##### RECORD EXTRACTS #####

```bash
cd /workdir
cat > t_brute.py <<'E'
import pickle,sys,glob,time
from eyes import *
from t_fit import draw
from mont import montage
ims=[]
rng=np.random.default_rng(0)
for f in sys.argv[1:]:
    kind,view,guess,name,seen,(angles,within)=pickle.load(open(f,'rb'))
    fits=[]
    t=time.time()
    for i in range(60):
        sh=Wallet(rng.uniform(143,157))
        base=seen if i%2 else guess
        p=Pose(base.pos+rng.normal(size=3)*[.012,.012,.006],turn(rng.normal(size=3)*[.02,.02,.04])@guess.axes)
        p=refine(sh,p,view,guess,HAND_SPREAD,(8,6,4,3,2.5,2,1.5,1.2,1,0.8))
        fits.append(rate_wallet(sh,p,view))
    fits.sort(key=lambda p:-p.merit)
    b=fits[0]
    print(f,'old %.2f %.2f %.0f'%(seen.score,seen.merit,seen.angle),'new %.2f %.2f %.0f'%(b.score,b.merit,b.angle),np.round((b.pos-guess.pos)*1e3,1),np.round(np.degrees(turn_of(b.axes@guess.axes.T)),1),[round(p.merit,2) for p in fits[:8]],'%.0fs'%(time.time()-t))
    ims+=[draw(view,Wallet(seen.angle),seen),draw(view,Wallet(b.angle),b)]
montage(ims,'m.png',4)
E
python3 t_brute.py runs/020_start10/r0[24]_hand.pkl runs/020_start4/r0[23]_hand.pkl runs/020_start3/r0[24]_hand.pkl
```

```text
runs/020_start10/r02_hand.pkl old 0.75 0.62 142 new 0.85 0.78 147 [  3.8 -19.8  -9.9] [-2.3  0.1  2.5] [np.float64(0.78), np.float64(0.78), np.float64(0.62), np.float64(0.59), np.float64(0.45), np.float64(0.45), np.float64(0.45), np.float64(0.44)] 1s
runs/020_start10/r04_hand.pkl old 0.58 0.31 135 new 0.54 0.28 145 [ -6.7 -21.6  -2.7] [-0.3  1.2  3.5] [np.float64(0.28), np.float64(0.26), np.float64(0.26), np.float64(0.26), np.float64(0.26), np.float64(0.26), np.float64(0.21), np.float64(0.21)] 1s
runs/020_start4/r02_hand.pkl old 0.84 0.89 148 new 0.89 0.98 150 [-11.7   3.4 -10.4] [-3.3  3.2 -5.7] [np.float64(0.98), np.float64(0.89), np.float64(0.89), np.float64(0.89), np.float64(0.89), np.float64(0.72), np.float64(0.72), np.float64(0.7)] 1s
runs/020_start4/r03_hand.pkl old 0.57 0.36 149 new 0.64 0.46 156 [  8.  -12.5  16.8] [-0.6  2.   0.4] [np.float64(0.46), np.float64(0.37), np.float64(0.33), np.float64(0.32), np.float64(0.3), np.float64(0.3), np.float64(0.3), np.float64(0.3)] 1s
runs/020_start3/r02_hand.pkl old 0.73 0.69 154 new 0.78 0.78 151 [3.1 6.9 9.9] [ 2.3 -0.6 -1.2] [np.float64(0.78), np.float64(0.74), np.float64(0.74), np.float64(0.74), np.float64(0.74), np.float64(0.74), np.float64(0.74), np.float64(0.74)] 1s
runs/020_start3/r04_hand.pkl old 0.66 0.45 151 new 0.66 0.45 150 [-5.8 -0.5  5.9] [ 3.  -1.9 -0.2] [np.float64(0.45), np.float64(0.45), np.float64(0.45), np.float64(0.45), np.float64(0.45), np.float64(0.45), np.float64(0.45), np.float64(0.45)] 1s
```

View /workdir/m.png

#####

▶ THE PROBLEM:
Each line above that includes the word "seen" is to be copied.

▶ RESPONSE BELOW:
    kind,view,guess,name,seen,(angles,within)=pickle.load(open(f,'rb'))
        base=seen if i%2 else guess
    print(f,'old %.2f %.2f %.0f'%(seen.score,seen.merit,seen.angle),'new %.2f %.2f %.0f'%(b.score,b.merit,b.angle),np.round((b.pos-guess.pos)*1e3,1),np.round(np.degrees(turn_of(b.axes@guess.axes.T)),1),[round(p.merit,2) for p in fits[:8]],'%.0fs'%(time.time()-t))
    ims+=[draw(view,Wallet(seen.angle),seen),draw(view,Wallet(b.angle),b)]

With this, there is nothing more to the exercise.